Und wo, wenn nicht im »Herzkino« sind reife bis überreife weiße, heterosexuelle Hausfrauen repräsentiert? Was können Jutta Speidel und Simone Thomalla jetzt noch spielen? Transsexuelle Asylsuchende gibt es im Fernsehen zu Hauf, aber weiße Hausfrauen, die den Alltag in Miele-Küchen bewältigen?

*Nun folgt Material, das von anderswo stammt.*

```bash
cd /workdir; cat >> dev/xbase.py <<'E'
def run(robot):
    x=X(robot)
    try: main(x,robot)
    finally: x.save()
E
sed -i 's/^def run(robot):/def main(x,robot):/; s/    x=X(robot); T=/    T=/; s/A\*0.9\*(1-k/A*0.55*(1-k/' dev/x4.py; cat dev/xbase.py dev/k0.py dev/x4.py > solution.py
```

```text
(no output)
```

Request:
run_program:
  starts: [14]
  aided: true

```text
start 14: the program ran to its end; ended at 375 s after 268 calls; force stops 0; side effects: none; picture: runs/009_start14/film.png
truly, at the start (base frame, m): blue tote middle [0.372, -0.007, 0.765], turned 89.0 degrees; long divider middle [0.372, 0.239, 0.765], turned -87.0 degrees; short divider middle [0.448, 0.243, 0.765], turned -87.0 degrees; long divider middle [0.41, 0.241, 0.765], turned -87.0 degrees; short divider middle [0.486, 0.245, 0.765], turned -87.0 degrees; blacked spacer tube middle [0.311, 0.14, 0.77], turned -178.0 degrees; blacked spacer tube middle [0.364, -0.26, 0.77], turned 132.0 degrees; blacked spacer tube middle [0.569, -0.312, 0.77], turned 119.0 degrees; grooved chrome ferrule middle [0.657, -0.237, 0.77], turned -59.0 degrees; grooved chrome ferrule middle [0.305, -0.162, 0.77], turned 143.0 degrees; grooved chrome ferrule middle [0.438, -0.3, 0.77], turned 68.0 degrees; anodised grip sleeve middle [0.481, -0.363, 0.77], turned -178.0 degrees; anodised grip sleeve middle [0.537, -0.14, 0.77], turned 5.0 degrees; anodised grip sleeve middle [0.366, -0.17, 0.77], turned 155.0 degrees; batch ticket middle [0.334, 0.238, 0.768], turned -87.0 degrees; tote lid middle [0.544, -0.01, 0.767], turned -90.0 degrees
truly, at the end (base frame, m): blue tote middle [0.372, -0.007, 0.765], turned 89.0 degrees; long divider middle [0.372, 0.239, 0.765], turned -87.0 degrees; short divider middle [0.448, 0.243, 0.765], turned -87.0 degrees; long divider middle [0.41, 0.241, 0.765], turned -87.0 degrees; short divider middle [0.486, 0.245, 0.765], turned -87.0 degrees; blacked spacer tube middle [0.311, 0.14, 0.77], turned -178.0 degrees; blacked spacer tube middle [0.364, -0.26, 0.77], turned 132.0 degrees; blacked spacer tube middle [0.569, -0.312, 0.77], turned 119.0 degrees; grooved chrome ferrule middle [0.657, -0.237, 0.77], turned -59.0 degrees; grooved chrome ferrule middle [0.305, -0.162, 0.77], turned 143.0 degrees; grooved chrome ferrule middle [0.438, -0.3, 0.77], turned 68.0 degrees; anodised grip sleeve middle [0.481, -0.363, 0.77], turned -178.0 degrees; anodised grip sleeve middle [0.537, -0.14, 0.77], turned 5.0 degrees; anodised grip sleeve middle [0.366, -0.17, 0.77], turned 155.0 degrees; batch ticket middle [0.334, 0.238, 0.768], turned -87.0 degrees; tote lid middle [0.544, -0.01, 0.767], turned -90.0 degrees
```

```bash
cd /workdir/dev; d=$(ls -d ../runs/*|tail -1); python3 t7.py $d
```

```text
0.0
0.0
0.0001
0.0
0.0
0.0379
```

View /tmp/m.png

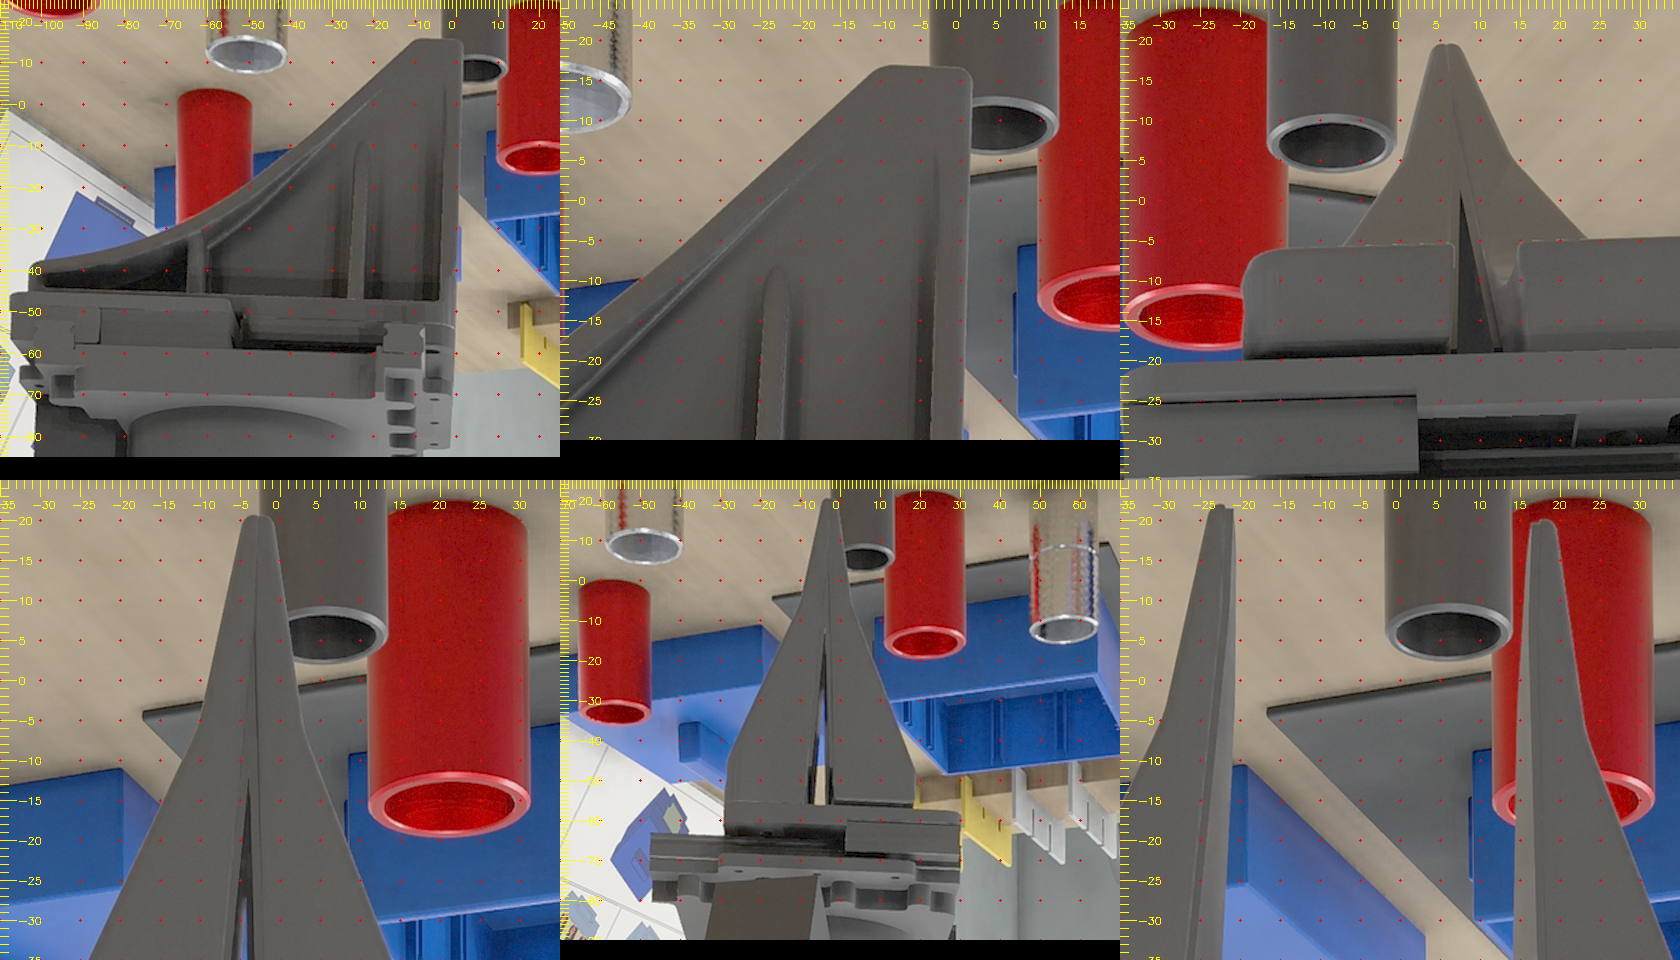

Der Sonntagabend, die besinnliche Stunde, bevor es zum wöchentlichen oder vierzehntägigen Beischlaf kommt, wird bisher vom Krimi im Ersten und dem Frauenfilm im Zweiten getragen. Wenn der Frauenfilm nun gecancelt wird – welche Auswirkungen hat das für das Sexualverhalten, die Altersstruktur, die Daseinszufriedenheit, die Wehrbereitschaft und die Bindung an politische Parteien? Wo sind die Experten der Sozialforschung, wenn man sie mal braucht?

Stattdessen hat sich das ZDF fürs Krankenhaus entschieden.

Krank wird jeder mal, Angst hat jeder und gestorben wird immer. Das Krankenhaus als Abbild unserer Urängste und einer arbeitsteilig herumwuselnden Gesellschaft. Und man lernt immer ein bisschen dazu. Wussten Sie, dass ein Hirntumor dauergeil machen kann? Nein? Dann haben Sie auch keinen.

Aus der Sachsenklinik (»In aller Freundschaft«) kommt man vielleicht nicht lebend, vielleicht einmal gesünder, aber auf jeden Fall klüger heraus, als man hineingegangen ist.